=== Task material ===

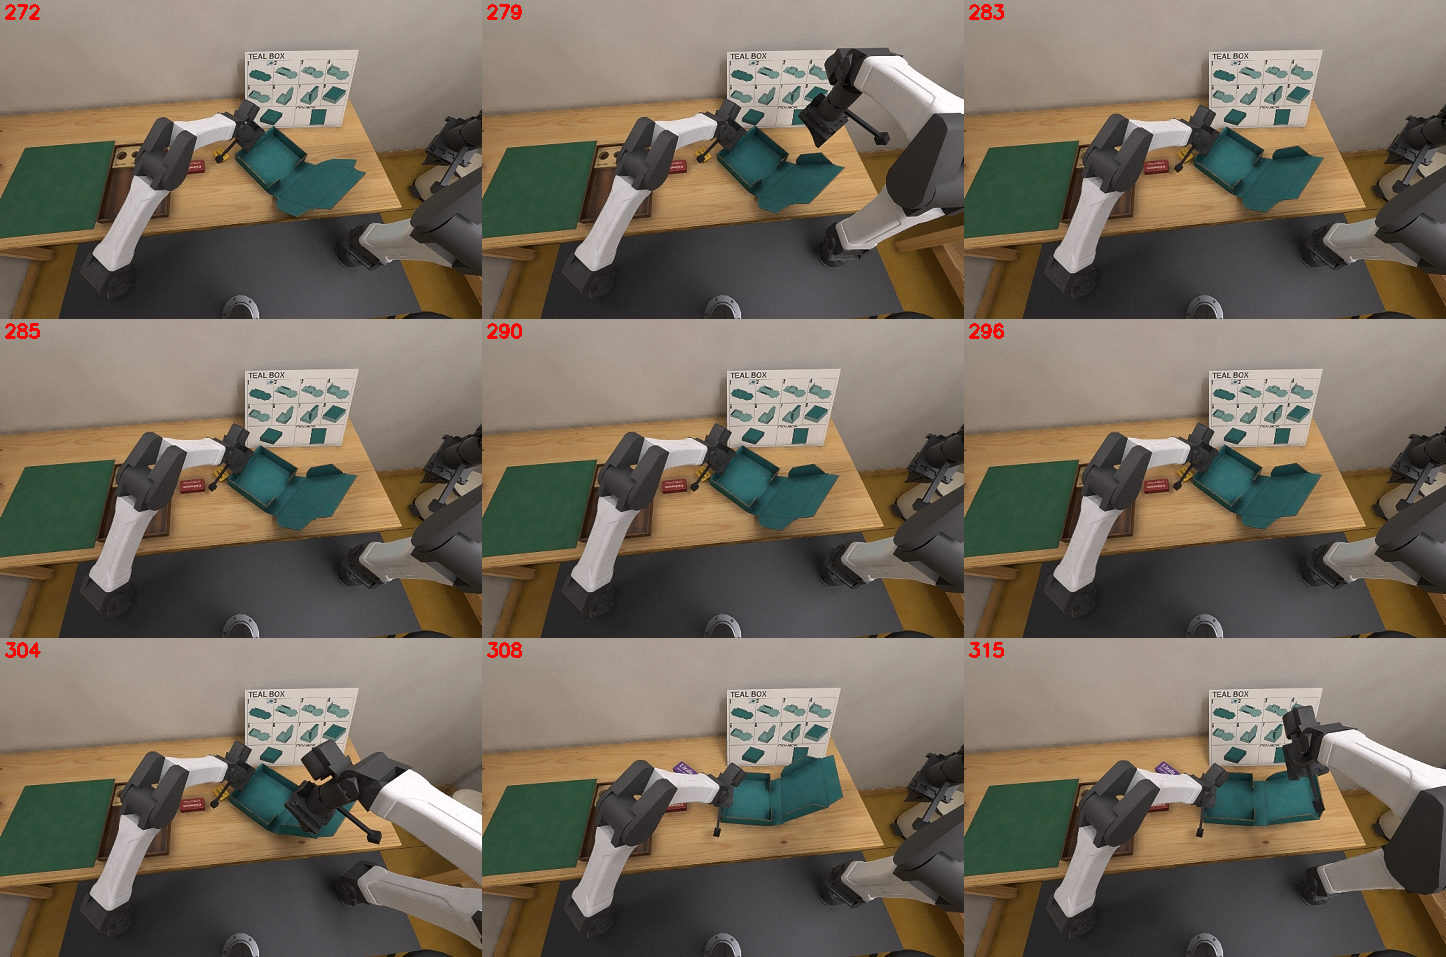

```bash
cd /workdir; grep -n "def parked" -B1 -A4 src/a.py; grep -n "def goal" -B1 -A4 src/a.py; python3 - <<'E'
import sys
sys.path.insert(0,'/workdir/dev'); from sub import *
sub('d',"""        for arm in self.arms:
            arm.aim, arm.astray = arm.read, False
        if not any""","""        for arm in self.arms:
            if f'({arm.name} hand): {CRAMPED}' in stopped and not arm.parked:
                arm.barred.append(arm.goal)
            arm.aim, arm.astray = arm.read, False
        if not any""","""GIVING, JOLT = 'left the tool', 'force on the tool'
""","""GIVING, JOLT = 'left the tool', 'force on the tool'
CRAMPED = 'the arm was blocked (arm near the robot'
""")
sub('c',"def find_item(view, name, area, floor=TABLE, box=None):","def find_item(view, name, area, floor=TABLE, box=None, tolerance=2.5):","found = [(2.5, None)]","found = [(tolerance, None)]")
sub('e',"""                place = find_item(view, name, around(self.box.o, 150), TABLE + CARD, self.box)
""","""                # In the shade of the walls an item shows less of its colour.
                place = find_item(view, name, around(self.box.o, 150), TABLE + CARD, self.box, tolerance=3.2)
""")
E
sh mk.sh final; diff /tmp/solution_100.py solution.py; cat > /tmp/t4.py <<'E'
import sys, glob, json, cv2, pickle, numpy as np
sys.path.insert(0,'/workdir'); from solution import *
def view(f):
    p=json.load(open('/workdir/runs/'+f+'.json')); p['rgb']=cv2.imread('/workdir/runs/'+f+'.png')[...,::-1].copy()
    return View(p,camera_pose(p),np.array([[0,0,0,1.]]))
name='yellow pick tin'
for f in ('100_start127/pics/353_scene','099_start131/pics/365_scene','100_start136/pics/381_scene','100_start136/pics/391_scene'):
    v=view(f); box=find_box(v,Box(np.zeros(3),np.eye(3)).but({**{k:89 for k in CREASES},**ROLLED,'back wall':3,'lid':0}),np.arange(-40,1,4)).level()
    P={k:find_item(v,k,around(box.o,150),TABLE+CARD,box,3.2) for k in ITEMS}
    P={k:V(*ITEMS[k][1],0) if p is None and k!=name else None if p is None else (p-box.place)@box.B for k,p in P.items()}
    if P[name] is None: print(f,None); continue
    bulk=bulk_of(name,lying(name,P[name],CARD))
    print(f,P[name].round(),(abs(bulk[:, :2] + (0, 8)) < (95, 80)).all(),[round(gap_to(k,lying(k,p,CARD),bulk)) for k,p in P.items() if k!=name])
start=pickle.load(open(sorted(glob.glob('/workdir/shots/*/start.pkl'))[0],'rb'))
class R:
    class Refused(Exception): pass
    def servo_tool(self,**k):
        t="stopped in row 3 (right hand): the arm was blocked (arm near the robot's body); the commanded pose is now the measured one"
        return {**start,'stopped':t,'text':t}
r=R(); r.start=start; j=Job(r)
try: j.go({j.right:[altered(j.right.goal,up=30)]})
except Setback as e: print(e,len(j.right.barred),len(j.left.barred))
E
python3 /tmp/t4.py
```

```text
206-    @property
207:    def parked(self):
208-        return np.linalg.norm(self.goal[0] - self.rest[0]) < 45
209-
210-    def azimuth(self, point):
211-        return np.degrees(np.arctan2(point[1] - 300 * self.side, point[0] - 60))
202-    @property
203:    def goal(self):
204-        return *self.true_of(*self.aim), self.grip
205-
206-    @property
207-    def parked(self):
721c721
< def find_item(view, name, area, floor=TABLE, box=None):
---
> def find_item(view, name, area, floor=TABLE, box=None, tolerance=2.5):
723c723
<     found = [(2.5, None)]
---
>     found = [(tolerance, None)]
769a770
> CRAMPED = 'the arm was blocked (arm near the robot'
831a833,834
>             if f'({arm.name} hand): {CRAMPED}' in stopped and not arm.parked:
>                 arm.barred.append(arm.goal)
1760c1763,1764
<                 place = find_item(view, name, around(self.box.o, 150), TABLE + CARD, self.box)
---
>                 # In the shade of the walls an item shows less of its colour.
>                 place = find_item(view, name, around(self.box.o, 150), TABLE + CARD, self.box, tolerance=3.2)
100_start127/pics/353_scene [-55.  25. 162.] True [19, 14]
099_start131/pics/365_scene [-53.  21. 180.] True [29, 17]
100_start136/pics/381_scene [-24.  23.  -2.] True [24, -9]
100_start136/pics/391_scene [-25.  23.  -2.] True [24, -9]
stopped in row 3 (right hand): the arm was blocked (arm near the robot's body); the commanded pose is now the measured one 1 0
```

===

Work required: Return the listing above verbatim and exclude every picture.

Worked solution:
```bash
cd /workdir; grep -n "def parked" -B1 -A4 src/a.py; grep -n "def goal" -B1 -A4 src/a.py; python3 - <<'E'
import sys
sys.path.insert(0,'/workdir/dev'); from sub import *
sub('d',"""        for arm in self.arms:
            arm.aim, arm.astray = arm.read, False
        if not any""","""        for arm in self.arms:
            if f'({arm.name} hand): {CRAMPED}' in stopped and not arm.parked:
                arm.barred.append(arm.goal)
            arm.aim, arm.astray = arm.read, False
        if not any""","""GIVING, JOLT = 'left the tool', 'force on the tool'
""","""GIVING, JOLT = 'left the tool', 'force on the tool'
CRAMPED = 'the arm was blocked (arm near the robot'
""")
sub('c',"def find_item(view, name, area, floor=TABLE, box=None):","def find_item(view, name, area, floor=TABLE, box=None, tolerance=2.5):","found = [(2.5, None)]","found = [(tolerance, None)]")
sub('e',"""                place = find_item(view, name, around(self.box.o, 150), TABLE + CARD, self.box)
""","""                # In the shade of the walls an item shows less of its colour.
                place = find_item(view, name, around(self.box.o, 150), TABLE + CARD, self.box, tolerance=3.2)
""")
E
sh mk.sh final; diff /tmp/solution_100.py solution.py; cat > /tmp/t4.py <<'E'
import sys, glob, json, cv2, pickle, numpy as np
sys.path.insert(0,'/workdir'); from solution import *
def view(f):
    p=json.load(open('/workdir/runs/'+f+'.json')); p['rgb']=cv2.imread('/workdir/runs/'+f+'.png')[...,::-1].copy()
    return View(p,camera_pose(p),np.array([[0,0,0,1.]]))
name='yellow pick tin'
for f in ('100_start127/pics/353_scene','099_start131/pics/365_scene','100_start136/pics/381_scene','100_start136/pics/391_scene'):
    v=view(f); box=find_box(v,Box(np.zeros(3),np.eye(3)).but({**{k:89 for k in CREASES},**ROLLED,'back wall':3,'lid':0}),np.arange(-40,1,4)).level()
    P={k:find_item(v,k,around(box.o,150),TABLE+CARD,box,3.2) for k in ITEMS}
    P={k:V(*ITEMS[k][1],0) if p is None and k!=name else None if p is None else (p-box.place)@box.B for k,p in P.items()}
    if P[name] is None: print(f,None); continue
    bulk=bulk_of(name,lying(name,P[name],CARD))
    print(f,P[name].round(),(abs(bulk[:, :2] + (0, 8)) < (95, 80)).all(),[round(gap_to(k,lying(k,p,CARD),bulk)) for k,p in P.items() if k!=name])
start=pickle.load(open(sorted(glob.glob('/workdir/shots/*/start.pkl'))[0],'rb'))
class R:
    class Refused(Exception): pass
    def servo_tool(self,**k):
        t="stopped in row 3 (right hand): the arm was blocked (arm near the robot's body); the commanded pose is now the measured one"
        return {**start,'stopped':t,'text':t}
r=R(); r.start=start; j=Job(r)
try: j.go({j.right:[altered(j.right.goal,up=30)]})
except Setback as e: print(e,len(j.right.barred),len(j.left.barred))
E
python3 /tmp/t4.py
```

```text
206-    @property
207:    def parked(self):
208-        return np.linalg.norm(self.goal[0] - self.rest[0]) < 45
209-
210-    def azimuth(self, point):
211-        return np.degrees(np.arctan2(point[1] - 300 * self.side, point[0] - 60))
202-    @property
203:    def goal(self):
204-        return *self.true_of(*self.aim), self.grip
205-
206-    @property
207-    def parked(self):
721c721
< def find_item(view, name, area, floor=TABLE, box=None):
---
> def find_item(view, name, area, floor=TABLE, box=None, tolerance=2.5):
723c723
<     found = [(2.5, None)]
---
>     found = [(tolerance, None)]
769a770
> CRAMPED = 'the arm was blocked (arm near the robot'
831a833,834
>             if f'({arm.name} hand): {CRAMPED}' in stopped and not arm.parked:
>                 arm.barred.append(arm.goal)
1760c1763,1764
<                 place = find_item(view, name, around(self.box.o, 150), TABLE + CARD, self.box)
---
>                 # In the shade of the walls an item shows less of its colour.
>                 place = find_item(view, name, around(self.box.o, 150), TABLE + CARD, self.box, tolerance=3.2)
100_start127/pics/353_scene [-55.  25. 162.] True [19, 14]
099_start131/pics/365_scene [-53.  21. 180.] True [29, 17]
100_start136/pics/381_scene [-24.  23.  -2.] True [24, -9]
100_start136/pics/391_scene [-25.  23.  -2.] True [24, -9]
stopped in row 3 (right hand): the arm was blocked (arm near the robot's body); the commanded pose is now the measured one 1 0
```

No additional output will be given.